Le sentier des reines 2. La Vallée du diable

A près avoir traversé la France dans Le sentier des neiges, Florentin, le narrateur, Blanca, une vieille dame, la jolie Pauline et Arpin, un blessé de guerre, montent à bord d’un paquebot à destination de la Nouvelle-Calédonie. Dès leur arrivée, ils croisent James Jacques, un franco-australien, éleveur prospère qui demeure avec sa fille Marie. Le propriétaire terrien adopte le clan et l’aide à s’installer. Sur fond de tensions politiques dans un pays où règne une forme d’apartheid, les destins se lient et se délient. Tout est chaud : le climat, les tempéraments (l’esprit du bagnard n’est jamais bien loin), sans oublier les interactions entre les autochtones et les colons. Alors il ne faut pas s’étonner qu’éclatent les incendies.

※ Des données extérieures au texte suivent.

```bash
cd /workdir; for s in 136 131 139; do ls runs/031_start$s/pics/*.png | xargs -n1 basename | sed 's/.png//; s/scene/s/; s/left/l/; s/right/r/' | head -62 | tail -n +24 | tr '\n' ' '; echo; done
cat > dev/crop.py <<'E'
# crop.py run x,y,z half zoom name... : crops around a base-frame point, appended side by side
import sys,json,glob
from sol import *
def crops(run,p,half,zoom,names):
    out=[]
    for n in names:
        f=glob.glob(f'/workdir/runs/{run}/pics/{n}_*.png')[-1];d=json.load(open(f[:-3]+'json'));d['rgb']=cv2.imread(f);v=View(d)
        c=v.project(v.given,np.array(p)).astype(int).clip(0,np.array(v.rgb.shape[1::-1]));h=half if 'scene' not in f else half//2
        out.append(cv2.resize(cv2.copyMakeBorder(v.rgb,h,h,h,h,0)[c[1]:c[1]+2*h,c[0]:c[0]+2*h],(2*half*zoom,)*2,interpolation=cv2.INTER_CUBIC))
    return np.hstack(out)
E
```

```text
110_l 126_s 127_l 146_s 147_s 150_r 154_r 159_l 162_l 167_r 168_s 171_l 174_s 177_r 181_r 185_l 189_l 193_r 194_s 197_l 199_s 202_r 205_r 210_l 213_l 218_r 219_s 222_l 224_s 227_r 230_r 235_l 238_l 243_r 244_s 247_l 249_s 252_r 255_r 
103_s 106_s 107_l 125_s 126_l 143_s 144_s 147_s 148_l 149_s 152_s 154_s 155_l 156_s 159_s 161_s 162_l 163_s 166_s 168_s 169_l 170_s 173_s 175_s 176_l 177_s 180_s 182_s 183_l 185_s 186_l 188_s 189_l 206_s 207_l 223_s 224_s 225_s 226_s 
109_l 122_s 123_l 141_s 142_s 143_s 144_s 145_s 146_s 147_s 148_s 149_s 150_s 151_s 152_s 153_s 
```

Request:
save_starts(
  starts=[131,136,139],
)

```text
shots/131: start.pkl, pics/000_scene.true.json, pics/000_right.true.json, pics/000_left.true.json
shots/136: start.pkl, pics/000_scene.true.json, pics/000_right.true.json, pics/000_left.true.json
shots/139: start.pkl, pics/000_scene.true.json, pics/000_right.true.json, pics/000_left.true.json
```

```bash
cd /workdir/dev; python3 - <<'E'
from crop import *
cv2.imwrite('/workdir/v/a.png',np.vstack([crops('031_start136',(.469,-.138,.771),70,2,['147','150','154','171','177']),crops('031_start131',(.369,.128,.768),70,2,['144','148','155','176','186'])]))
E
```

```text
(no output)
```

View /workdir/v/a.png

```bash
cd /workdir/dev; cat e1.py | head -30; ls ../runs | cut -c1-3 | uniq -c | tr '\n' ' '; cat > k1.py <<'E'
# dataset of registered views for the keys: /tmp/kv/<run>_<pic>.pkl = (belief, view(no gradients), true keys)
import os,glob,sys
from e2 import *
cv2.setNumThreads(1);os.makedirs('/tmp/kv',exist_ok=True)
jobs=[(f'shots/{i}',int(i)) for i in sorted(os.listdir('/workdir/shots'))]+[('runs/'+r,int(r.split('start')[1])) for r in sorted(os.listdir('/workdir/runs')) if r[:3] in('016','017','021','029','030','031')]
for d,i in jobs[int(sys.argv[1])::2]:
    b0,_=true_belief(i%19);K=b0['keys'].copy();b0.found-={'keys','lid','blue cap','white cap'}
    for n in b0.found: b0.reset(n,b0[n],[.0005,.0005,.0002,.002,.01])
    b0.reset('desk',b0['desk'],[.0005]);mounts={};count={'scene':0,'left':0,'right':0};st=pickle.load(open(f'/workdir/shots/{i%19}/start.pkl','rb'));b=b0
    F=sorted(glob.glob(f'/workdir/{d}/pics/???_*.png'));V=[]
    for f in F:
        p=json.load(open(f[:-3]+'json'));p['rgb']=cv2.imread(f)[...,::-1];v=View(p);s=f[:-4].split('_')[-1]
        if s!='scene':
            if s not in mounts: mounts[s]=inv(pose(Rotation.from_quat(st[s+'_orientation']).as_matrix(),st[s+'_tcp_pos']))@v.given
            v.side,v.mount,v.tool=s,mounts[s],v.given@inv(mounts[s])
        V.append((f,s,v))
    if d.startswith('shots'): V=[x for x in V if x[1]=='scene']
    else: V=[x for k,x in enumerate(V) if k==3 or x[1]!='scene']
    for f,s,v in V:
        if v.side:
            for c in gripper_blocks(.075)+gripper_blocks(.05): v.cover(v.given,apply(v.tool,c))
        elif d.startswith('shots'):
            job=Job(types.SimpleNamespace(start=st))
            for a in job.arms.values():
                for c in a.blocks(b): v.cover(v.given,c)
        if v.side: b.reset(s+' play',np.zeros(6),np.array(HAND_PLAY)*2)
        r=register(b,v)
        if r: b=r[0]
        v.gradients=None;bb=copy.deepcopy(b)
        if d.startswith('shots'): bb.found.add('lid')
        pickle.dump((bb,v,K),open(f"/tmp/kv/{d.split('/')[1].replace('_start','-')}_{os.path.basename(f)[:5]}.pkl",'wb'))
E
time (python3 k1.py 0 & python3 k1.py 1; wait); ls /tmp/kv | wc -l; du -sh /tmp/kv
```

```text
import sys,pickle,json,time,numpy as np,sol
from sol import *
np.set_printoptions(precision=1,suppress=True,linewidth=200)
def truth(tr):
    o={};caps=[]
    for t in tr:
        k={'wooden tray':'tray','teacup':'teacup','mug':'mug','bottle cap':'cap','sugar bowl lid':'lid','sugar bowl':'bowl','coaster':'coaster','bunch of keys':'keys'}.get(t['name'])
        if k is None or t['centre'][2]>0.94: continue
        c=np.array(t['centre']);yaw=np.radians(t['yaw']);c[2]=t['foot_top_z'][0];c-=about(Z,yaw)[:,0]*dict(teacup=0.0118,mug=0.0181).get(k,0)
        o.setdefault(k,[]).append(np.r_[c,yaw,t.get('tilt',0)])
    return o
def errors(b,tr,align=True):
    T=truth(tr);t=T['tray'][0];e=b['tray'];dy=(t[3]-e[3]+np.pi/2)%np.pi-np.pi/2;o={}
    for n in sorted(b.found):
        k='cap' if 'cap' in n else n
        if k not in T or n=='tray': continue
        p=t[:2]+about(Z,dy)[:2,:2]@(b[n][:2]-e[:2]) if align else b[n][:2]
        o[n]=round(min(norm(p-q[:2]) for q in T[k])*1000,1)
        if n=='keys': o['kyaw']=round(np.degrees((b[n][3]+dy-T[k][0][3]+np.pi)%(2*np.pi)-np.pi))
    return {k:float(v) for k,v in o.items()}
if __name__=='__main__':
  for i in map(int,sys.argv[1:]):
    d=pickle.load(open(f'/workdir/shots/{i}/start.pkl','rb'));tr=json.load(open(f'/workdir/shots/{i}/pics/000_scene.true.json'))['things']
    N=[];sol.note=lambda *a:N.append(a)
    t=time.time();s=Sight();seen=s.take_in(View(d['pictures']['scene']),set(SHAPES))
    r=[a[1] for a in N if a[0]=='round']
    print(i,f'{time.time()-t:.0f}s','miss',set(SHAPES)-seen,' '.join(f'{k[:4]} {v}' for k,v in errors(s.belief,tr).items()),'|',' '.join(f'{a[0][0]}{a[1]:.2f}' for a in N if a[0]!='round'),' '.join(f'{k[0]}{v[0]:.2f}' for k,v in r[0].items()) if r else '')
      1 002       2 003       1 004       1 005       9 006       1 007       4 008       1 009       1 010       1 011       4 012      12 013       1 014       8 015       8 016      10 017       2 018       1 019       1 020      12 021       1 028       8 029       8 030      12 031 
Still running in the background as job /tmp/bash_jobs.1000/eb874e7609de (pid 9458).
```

Le scénario explore un univers méconnu, celui de la colonisation des terres australes par les Européens. Mais fondamentalement, en Afrique, en Amérique ou en Océanie, l’histoire se répète. Clivage, ségrégation plus ou moins officielle, mais aussi cohabitation tranquille et discrètes amours interraciales. En cela, les protagonistes constituent un microcosme au sein de ce monde. Au travers les aventures (et surtout les mésaventures) des membres des deux familles, s’affirme une organisation dans ce qu’elle a de meilleur et de pire. Bien que situé dans une région qui n’existe pas vraiment, le récit est pleinement ancré dans la réalité. En fin de volume, le commentaire d’Isabelle Merle, historienne au CNRS, propose d’ailleurs une intéressante mise en contexte qui confirme l’ancrage social et historique de la chronique.

Le dessin est exceptionnel. Le trait, très mince, ressemble à un crayonné particulièrement élaboré, tellement qu’il vivrait facilement seul, mais les couleurs composent pratiquement un niveau de lecture supplémentaire. Chaque planche a une dominante ; sans qu’il s’agisse d’une contrainte absolue, les scènes de violence tendent à être teintées de rouge, les séquences extérieures de jaune ou de vert, les intérieurs, qui donnent lieu à des discussions sombres, s’habillent de bruns foncés et de gris. L’artiste est conscient de la force de ses illustrations et il n’hésite pas à les laisser s’exprimer. À plusieurs reprises, des pages complètes sont présentées sans aucun dialogue, invitant ainsi le bédéphile à prendre le temps de décrypter les images. Les paysages sont magnifiques, tant les forêts luxuriantes que les déserts. Idem pour les moments d’agressivité présentés avec retenue, presque avec grâce. Le pinailleur pourrait reprocher le manque d’expressivité de certains visages, mais il n’aura vraiment rien d’autre à redire sur cet album.

Anthony Pastor se rend aux antipodes pour sonder les âmes des femmes, des hommes, des Occidentaux, des Aborigènes, des lâches et des purs. L’exercice est réussi avec brio.